This study has some limitations. RW intake was not confirmed by direct sample tests but through self-reported consumption and the return of empty bottles. In addition, because we investigated the effects of RW only in men for a short duration, our results may not reflect the long-term effects of RW consumption and thus may not be generalizable to the overall population. In contrast, we minimized any influence of between-subject variability by using a crossover design. Another limitation is that it is not possible to ensure that the energy metabolism changes occurred solely because of polyphenolic or RW influences on the gut microbiota. Alcohol intake may also have influenced energy metabolism, affecting hepatic lipid metabolism, such as fatty acid uptake and de novo lipid synthesis (60, 61). Notably, important confounders that have been frequently mentioned in other investigations of RW, such as genetics and socioeconomic status, were primarily controlled in this design. In addition, in a free-living intervention study, we were able to note no significant differences in dietary consumption between the intervention periods on average. Except for calories added from the alcohol consumption, a similar dietary pattern was present in dietary recalls during the RW and in abstention periods, suggesting that RW consumption was the only dietary change between groups. Moreover, although the number of calories increased during the RW intervention, there were no changes in weight, waist circumference, or glycemic profile. Finally, in contrast to our initial hypothesis, we observed no evidence of decreases in plasma TMAO concentrations, partly because of their intraindividual variability. Further studies with larger sample sizes, longer durations, and additional repeated measures are needed to validate the reported findings, especially with regard to any false-positive findings of metabolite changes.

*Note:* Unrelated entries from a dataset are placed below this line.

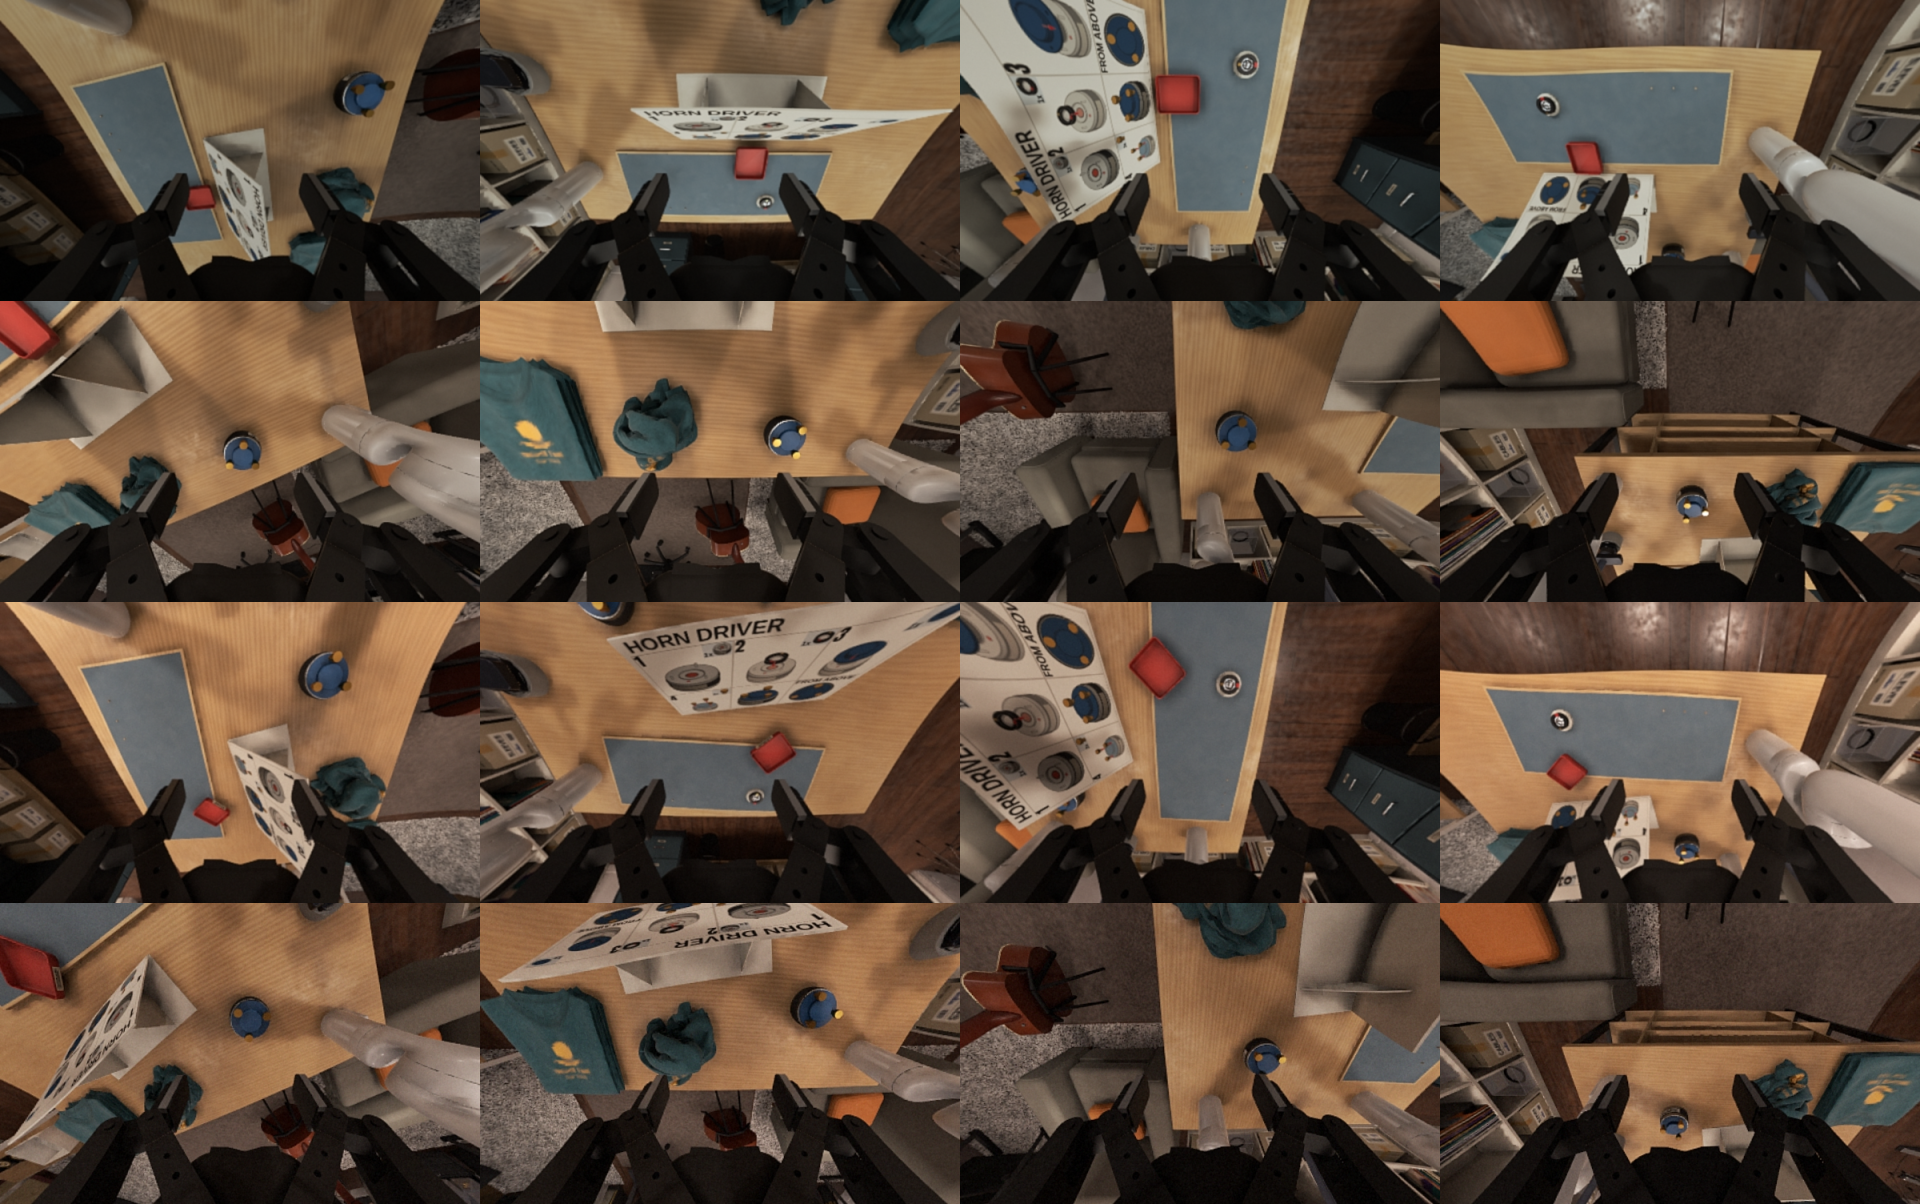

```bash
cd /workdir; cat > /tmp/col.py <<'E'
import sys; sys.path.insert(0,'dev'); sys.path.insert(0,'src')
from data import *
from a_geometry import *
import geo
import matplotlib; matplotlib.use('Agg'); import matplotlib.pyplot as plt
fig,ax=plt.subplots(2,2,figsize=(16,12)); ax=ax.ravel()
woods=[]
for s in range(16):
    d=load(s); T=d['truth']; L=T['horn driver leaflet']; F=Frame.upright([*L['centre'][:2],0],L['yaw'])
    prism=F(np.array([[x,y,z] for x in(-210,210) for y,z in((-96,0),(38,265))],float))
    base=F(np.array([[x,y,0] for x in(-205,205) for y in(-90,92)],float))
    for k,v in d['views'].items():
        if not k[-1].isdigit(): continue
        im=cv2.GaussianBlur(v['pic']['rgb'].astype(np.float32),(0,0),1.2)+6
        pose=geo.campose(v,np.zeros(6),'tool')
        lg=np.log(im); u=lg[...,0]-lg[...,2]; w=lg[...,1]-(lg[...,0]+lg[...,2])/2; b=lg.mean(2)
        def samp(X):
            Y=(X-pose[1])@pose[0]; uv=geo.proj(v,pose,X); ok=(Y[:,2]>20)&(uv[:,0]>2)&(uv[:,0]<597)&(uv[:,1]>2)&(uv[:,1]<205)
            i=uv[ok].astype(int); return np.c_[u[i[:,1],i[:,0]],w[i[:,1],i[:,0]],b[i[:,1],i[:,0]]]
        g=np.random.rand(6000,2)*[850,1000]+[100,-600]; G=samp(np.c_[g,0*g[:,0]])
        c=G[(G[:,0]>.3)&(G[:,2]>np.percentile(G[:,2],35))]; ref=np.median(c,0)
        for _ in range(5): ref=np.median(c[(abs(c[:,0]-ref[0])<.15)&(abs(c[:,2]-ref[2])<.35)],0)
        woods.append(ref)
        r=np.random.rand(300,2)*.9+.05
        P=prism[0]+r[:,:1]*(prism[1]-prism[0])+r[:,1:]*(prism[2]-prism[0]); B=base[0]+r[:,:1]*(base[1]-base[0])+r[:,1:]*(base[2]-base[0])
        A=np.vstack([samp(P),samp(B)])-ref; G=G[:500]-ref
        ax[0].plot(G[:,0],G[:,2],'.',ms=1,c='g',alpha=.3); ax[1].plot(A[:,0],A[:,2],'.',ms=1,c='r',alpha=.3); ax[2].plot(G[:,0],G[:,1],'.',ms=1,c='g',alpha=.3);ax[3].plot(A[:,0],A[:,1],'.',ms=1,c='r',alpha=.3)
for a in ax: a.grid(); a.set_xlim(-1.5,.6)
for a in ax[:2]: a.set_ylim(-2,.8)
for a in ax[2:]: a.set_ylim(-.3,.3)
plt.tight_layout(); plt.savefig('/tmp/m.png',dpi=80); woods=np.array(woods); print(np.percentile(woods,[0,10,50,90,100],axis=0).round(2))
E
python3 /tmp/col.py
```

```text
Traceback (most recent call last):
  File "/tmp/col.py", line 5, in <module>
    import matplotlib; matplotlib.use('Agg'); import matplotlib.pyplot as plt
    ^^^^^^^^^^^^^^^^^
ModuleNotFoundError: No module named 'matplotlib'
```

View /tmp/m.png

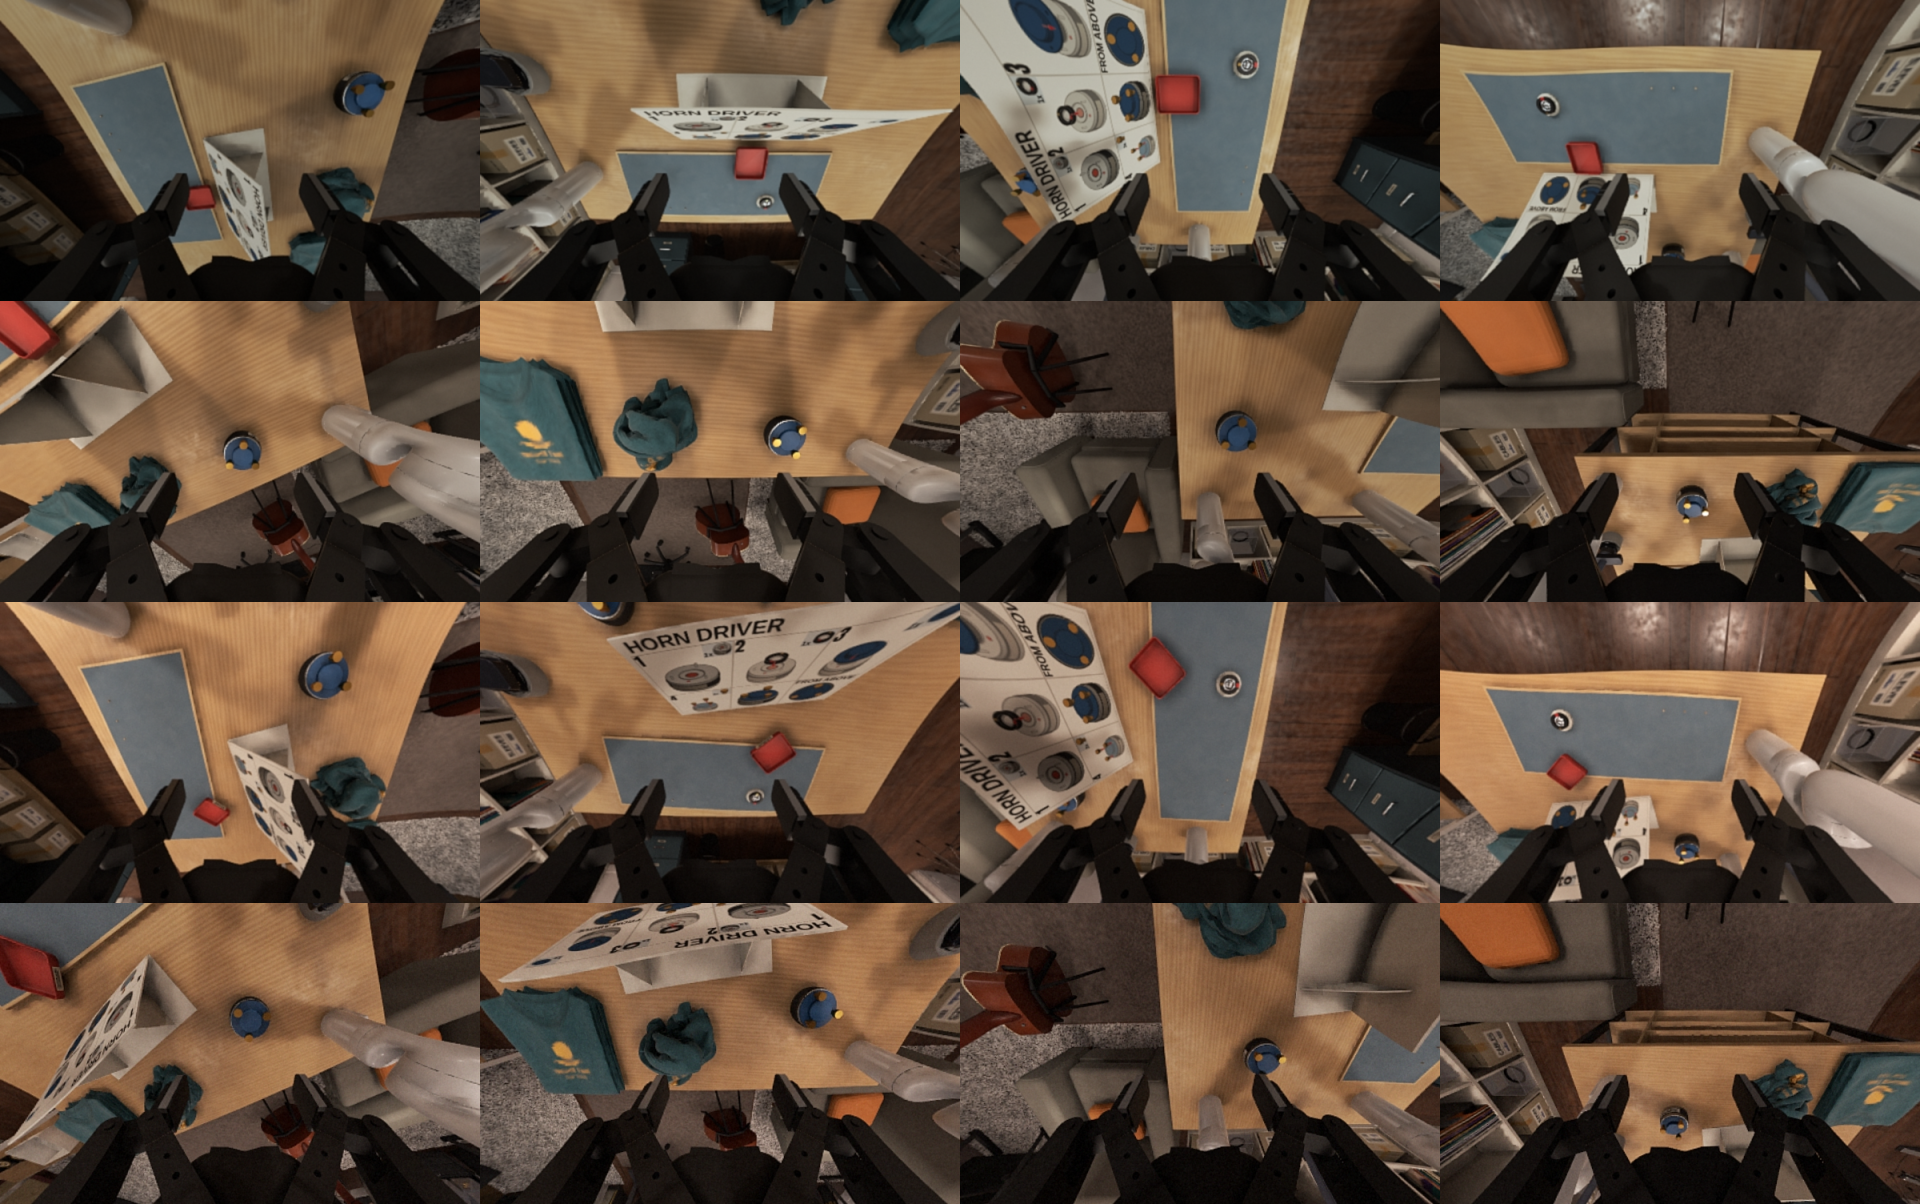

In summary, our findings indicate that TMAO measurements are highly variable, which may hinder clinical follow-up at the individual level. In addition, TMAO concentrations were not correlated with RW intake. Furthermore, our data indicate that the RW intervention is associated with remodeling of the gut microbiota and significant changes in the plasma metabolome. Although changes in the gut microbiota may have mediated the physiologic effects of RW consumption, these data remain hypothesis-generating and pave the way for future research, possibly with longer follow-ups and different populations.

Supplementary Material

nqac286_Supplemental_File

Click here for additional data file.^{(2MB, docx)}

Acknowledgements

We thank Michelle Aparecida Pereira for administrative and secretarial support, Natacia S. P. Rocha for helping in the execution of the protocol, Daniel Lebre for the chromatography coupled with mass spectrometry analysis and for helping with TMAO analysis, Metabolon for the high-quality plasma metabolomic analysis, Mitsue Izosaki and Anna Carolina di Creddo Alves for their dietary and nutritional supervision, and Rossana Veronica Mendez for extensive statistical analysis.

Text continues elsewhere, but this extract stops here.